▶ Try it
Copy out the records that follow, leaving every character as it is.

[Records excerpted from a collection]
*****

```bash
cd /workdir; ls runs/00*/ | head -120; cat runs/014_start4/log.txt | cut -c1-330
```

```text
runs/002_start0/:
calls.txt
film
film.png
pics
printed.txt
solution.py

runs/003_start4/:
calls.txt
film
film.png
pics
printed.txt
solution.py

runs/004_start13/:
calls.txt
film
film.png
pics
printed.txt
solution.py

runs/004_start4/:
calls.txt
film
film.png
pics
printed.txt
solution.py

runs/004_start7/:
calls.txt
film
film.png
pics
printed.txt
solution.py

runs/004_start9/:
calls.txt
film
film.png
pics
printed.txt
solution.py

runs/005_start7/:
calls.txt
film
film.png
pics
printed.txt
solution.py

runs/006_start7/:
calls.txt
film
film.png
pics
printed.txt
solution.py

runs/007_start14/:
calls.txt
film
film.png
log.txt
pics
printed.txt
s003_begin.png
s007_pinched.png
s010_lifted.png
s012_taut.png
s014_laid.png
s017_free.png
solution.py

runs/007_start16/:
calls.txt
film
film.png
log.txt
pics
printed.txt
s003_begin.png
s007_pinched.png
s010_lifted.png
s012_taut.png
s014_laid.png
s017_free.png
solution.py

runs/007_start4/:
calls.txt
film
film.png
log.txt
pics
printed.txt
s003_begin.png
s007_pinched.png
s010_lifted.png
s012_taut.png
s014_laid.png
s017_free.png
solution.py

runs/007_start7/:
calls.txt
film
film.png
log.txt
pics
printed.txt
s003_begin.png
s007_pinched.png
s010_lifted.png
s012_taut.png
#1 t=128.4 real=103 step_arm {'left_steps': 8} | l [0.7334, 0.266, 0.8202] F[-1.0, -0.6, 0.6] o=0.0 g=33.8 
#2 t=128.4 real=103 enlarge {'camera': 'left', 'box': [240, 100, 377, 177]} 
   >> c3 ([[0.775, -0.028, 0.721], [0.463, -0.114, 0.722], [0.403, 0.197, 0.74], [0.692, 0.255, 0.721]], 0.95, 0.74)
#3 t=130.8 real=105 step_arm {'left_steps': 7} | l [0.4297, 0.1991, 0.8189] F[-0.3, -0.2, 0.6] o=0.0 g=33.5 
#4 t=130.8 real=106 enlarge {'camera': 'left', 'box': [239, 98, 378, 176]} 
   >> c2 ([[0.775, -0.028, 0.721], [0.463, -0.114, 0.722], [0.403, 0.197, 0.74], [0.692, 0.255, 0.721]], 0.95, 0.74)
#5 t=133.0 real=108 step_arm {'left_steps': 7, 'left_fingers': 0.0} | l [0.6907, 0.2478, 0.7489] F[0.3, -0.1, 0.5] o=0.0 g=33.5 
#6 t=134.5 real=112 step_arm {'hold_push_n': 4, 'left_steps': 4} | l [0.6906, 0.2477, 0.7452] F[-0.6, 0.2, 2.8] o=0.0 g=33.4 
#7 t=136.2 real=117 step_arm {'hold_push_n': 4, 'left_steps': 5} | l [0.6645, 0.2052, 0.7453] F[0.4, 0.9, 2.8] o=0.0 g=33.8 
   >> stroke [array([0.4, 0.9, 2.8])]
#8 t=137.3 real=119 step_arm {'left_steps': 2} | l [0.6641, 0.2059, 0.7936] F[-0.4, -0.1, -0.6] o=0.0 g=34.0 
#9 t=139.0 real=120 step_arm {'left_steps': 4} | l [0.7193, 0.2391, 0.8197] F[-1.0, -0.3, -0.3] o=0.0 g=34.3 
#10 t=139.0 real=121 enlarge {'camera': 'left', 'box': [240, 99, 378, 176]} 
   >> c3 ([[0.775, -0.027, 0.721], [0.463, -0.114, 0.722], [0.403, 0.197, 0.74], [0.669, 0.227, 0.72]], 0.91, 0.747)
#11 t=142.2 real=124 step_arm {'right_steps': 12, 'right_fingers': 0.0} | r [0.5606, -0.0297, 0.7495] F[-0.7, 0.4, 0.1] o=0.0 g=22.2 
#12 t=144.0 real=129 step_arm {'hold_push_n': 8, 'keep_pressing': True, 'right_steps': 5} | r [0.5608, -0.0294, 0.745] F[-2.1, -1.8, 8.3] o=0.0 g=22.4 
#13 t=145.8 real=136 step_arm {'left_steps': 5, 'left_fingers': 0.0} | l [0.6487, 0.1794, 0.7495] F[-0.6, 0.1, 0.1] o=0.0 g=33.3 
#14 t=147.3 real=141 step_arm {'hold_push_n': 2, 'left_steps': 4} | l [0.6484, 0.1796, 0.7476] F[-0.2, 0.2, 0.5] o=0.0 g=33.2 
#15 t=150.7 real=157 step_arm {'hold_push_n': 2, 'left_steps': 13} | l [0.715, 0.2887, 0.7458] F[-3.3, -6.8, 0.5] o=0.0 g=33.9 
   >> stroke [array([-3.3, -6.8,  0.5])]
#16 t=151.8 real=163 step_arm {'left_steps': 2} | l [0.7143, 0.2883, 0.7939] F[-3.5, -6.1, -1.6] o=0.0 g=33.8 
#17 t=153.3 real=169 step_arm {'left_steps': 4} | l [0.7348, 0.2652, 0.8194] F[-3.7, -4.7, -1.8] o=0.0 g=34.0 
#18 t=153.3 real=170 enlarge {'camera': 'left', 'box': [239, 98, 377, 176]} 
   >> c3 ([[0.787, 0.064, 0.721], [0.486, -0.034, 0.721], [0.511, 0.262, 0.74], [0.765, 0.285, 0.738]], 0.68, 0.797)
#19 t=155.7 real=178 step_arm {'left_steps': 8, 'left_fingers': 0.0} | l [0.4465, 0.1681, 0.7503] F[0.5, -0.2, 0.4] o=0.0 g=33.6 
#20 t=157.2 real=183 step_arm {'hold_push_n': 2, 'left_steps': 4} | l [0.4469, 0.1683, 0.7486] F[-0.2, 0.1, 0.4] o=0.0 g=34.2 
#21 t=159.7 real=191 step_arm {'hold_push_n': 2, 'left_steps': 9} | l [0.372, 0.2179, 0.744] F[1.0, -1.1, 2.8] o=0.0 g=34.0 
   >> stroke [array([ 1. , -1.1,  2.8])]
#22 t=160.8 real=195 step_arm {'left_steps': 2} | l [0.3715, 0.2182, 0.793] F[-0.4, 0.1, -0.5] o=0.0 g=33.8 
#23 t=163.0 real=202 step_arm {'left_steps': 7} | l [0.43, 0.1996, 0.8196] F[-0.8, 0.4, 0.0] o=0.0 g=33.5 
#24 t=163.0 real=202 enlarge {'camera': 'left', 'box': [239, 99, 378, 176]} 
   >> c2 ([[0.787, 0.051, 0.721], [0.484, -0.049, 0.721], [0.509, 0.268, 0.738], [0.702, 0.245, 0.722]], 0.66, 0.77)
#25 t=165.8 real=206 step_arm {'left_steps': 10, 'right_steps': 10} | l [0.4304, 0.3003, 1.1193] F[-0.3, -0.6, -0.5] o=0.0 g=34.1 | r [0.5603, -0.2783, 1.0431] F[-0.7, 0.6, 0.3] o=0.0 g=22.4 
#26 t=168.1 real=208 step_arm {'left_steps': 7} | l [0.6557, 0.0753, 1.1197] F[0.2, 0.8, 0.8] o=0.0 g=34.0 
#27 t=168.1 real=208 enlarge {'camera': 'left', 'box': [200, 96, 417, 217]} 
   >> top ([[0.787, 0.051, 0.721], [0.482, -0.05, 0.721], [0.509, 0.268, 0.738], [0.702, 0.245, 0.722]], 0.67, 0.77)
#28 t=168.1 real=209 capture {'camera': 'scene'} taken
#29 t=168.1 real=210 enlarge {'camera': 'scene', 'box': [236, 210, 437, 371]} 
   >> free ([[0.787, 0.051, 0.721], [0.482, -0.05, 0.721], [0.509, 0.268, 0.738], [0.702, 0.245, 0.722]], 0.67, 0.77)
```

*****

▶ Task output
```bash
cd /workdir; ls runs/00*/ | head -120; cat runs/014_start4/log.txt | cut -c1-330
```

```text
runs/002_start0/:
calls.txt
film
film.png
pics
printed.txt
solution.py

runs/003_start4/:
calls.txt
film
film.png
pics
printed.txt
solution.py

runs/004_start13/:
calls.txt
film
film.png
pics
printed.txt
solution.py

runs/004_start4/:
calls.txt
film
film.png
pics
printed.txt
solution.py

runs/004_start7/:
calls.txt
film
film.png
pics
printed.txt
solution.py

runs/004_start9/:
calls.txt
film
film.png
pics
printed.txt
solution.py

runs/005_start7/:
calls.txt
film
film.png
pics
printed.txt
solution.py

runs/006_start7/:
calls.txt
film
film.png
pics
printed.txt
solution.py

runs/007_start14/:
calls.txt
film
film.png
log.txt
pics
printed.txt
s003_begin.png
s007_pinched.png
s010_lifted.png
s012_taut.png
s014_laid.png
s017_free.png
solution.py

runs/007_start16/:
calls.txt
film
film.png
log.txt
pics
printed.txt
s003_begin.png
s007_pinched.png
s010_lifted.png
s012_taut.png
s014_laid.png
s017_free.png
solution.py

runs/007_start4/:
calls.txt
film
film.png
log.txt
pics
printed.txt
s003_begin.png
s007_pinched.png
s010_lifted.png
s012_taut.png
s014_laid.png
s017_free.png
solution.py

runs/007_start7/:
calls.txt
film
film.png
log.txt
pics
printed.txt
s003_begin.png
s007_pinched.png
s010_lifted.png
s012_taut.png
#1 t=128.4 real=103 step_arm {'left_steps': 8} | l [0.7334, 0.266, 0.8202] F[-1.0, -0.6, 0.6] o=0.0 g=33.8 
#2 t=128.4 real=103 enlarge {'camera': 'left', 'box': [240, 100, 377, 177]} 
   >> c3 ([[0.775, -0.028, 0.721], [0.463, -0.114, 0.722], [0.403, 0.197, 0.74], [0.692, 0.255, 0.721]], 0.95, 0.74)
#3 t=130.8 real=105 step_arm {'left_steps': 7} | l [0.4297, 0.1991, 0.8189] F[-0.3, -0.2, 0.6] o=0.0 g=33.5 
#4 t=130.8 real=106 enlarge {'camera': 'left', 'box': [239, 98, 378, 176]} 
   >> c2 ([[0.775, -0.028, 0.721], [0.463, -0.114, 0.722], [0.403, 0.197, 0.74], [0.692, 0.255, 0.721]], 0.95, 0.74)
#5 t=133.0 real=108 step_arm {'left_steps': 7, 'left_fingers': 0.0} | l [0.6907, 0.2478, 0.7489] F[0.3, -0.1, 0.5] o=0.0 g=33.5 
#6 t=134.5 real=112 step_arm {'hold_push_n': 4, 'left_steps': 4} | l [0.6906, 0.2477, 0.7452] F[-0.6, 0.2, 2.8] o=0.0 g=33.4 
#7 t=136.2 real=117 step_arm {'hold_push_n': 4, 'left_steps': 5} | l [0.6645, 0.2052, 0.7453] F[0.4, 0.9, 2.8] o=0.0 g=33.8 
   >> stroke [array([0.4, 0.9, 2.8])]
#8 t=137.3 real=119 step_arm {'left_steps': 2} | l [0.6641, 0.2059, 0.7936] F[-0.4, -0.1, -0.6] o=0.0 g=34.0 
#9 t=139.0 real=120 step_arm {'left_steps': 4} | l [0.7193, 0.2391, 0.8197] F[-1.0, -0.3, -0.3] o=0.0 g=34.3 
#10 t=139.0 real=121 enlarge {'camera': 'left', 'box': [240, 99, 378, 176]} 
   >> c3 ([[0.775, -0.027, 0.721], [0.463, -0.114, 0.722], [0.403, 0.197, 0.74], [0.669, 0.227, 0.72]], 0.91, 0.747)
#11 t=142.2 real=124 step_arm {'right_steps': 12, 'right_fingers': 0.0} | r [0.5606, -0.0297, 0.7495] F[-0.7, 0.4, 0.1] o=0.0 g=22.2 
#12 t=144.0 real=129 step_arm {'hold_push_n': 8, 'keep_pressing': True, 'right_steps': 5} | r [0.5608, -0.0294, 0.745] F[-2.1, -1.8, 8.3] o=0.0 g=22.4 
#13 t=145.8 real=136 step_arm {'left_steps': 5, 'left_fingers': 0.0} | l [0.6487, 0.1794, 0.7495] F[-0.6, 0.1, 0.1] o=0.0 g=33.3 
#14 t=147.3 real=141 step_arm {'hold_push_n': 2, 'left_steps': 4} | l [0.6484, 0.1796, 0.7476] F[-0.2, 0.2, 0.5] o=0.0 g=33.2 
#15 t=150.7 real=157 step_arm {'hold_push_n': 2, 'left_steps': 13} | l [0.715, 0.2887, 0.7458] F[-3.3, -6.8, 0.5] o=0.0 g=33.9 
   >> stroke [array([-3.3, -6.8,  0.5])]
#16 t=151.8 real=163 step_arm {'left_steps': 2} | l [0.7143, 0.2883, 0.7939] F[-3.5, -6.1, -1.6] o=0.0 g=33.8 
#17 t=153.3 real=169 step_arm {'left_steps': 4} | l [0.7348, 0.2652, 0.8194] F[-3.7, -4.7, -1.8] o=0.0 g=34.0 
#18 t=153.3 real=170 enlarge {'camera': 'left', 'box': [239, 98, 377, 176]} 
   >> c3 ([[0.787, 0.064, 0.721], [0.486, -0.034, 0.721], [0.511, 0.262, 0.74], [0.765, 0.285, 0.738]], 0.68, 0.797)
#19 t=155.7 real=178 step_arm {'left_steps': 8, 'left_fingers': 0.0} | l [0.4465, 0.1681, 0.7503] F[0.5, -0.2, 0.4] o=0.0 g=33.6 
#20 t=157.2 real=183 step_arm {'hold_push_n': 2, 'left_steps': 4} | l [0.4469, 0.1683, 0.7486] F[-0.2, 0.1, 0.4] o=0.0 g=34.2 
#21 t=159.7 real=191 step_arm {'hold_push_n': 2, 'left_steps': 9} | l [0.372, 0.2179, 0.744] F[1.0, -1.1, 2.8] o=0.0 g=34.0 
   >> stroke [array([ 1. , -1.1,  2.8])]
#22 t=160.8 real=195 step_arm {'left_steps': 2} | l [0.3715, 0.2182, 0.793] F[-0.4, 0.1, -0.5] o=0.0 g=33.8 
#23 t=163.0 real=202 step_arm {'left_steps': 7} | l [0.43, 0.1996, 0.8196] F[-0.8, 0.4, 0.0] o=0.0 g=33.5 
#24 t=163.0 real=202 enlarge {'camera': 'left', 'box': [239, 99, 378, 176]} 
   >> c2 ([[0.787, 0.051, 0.721], [0.484, -0.049, 0.721], [0.509, 0.268, 0.738], [0.702, 0.245, 0.722]], 0.66, 0.77)
#25 t=165.8 real=206 step_arm {'left_steps': 10, 'right_steps': 10} | l [0.4304, 0.3003, 1.1193] F[-0.3, -0.6, -0.5] o=0.0 g=34.1 | r [0.5603, -0.2783, 1.0431] F[-0.7, 0.6, 0.3] o=0.0 g=22.4 
#26 t=168.1 real=208 step_arm {'left_steps': 7} | l [0.6557, 0.0753, 1.1197] F[0.2, 0.8, 0.8] o=0.0 g=34.0 
#27 t=168.1 real=208 enlarge {'camera': 'left', 'box': [200, 96, 417, 217]} 
   >> top ([[0.787, 0.051, 0.721], [0.482, -0.05, 0.721], [0.509, 0.268, 0.738], [0.702, 0.245, 0.722]], 0.67, 0.77)
#28 t=168.1 real=209 capture {'camera': 'scene'} taken
#29 t=168.1 real=210 enlarge {'camera': 'scene', 'box': [236, 210, 437, 371]} 
   >> free ([[0.787, 0.051, 0.721], [0.482, -0.05, 0.721], [0.509, 0.268, 0.738], [0.702, 0.245, 0.722]], 0.67, 0.77)
```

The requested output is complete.